Update on Loudoun Development: Growing Houses at Blue Mount Nursery

By Laura Longley

As dogwoods go dormant at Blue Mount Nursery, this 20-year-old, family-owned, family-oriented garden center on Rt. 7 in Ashburn is about to grow things other than trees and plants. With an application for rezoning now in Loudoun County’s Planning Department pipeline, the nursery’s nearly 20 acres may soon grow houses—a lot of them.

The 485-unit community to be called Dogwood Farm Station is a project of U.S. Home Corporation, a subsidiary of Lennar Corporation, with Good Works, LP, the affordable housing development firm headed by Kim Hart, who may be best known for his work with Middleburg’s nonprofit Windy Hill Foundation.

Situated directly opposite the vast One Loudoun complex, the new project is set for departmental review, Planning Commission review, and a public hearing expected to take at least one year. It is predicted to be in front of the Planning Commission in February 2022.

Developers of Blue Mount Nursery, Rt. 7 opposite One Loudoun, have applied to the County for 485 housing units..

Dogwood Farm Station’s 485 units would reportedly consist of 165 affordable dwelling units (ADUs). The rezoning application that was filed with the County in mid-August, however, cites only 100 ADUs. At that number, the project would just make the 20 percent benchmark of Loudoun’s new Unmet Housing Needs Strategic Plan.

Approved for implementation by the Board of Supervisors on Sept. 8, the strategic plan calls for every new development in the County to meet that bar.

Supervisor Mike Turner (D-Ashburn) raised a warning flag at that meeting when, after thanking the County’s planning staff for its work, he added, “I’m not sure the developers have figured out yet that the benchmark for new development is 20 percent in this plan. We really need to start holding their feet to the fire. So the word should go out to the development community: ‘You’d better be looking at 20 percent aggregate affordable here.’”

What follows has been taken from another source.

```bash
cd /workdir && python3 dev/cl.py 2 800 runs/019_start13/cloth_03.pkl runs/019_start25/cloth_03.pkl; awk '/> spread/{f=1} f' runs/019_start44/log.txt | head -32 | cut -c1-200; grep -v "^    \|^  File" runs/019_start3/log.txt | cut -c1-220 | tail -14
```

At the same time, however, he also put responsibility for achieving that goal on Supervisors and staff. “This is not going to be on the backs of the developers alone. Just asking them to do so much percentage is not going to cut it anymore. We have to put substantial financial skin in the game to meet the affordable housing plan.”

More large development applications

Meanwhile, with recent changes in the County’s Comprehensive Plan that allow for more residential density in areas with ready access to the Loudoun Gateway Station of Metro’s Silver Line, applications for large developments are increasing.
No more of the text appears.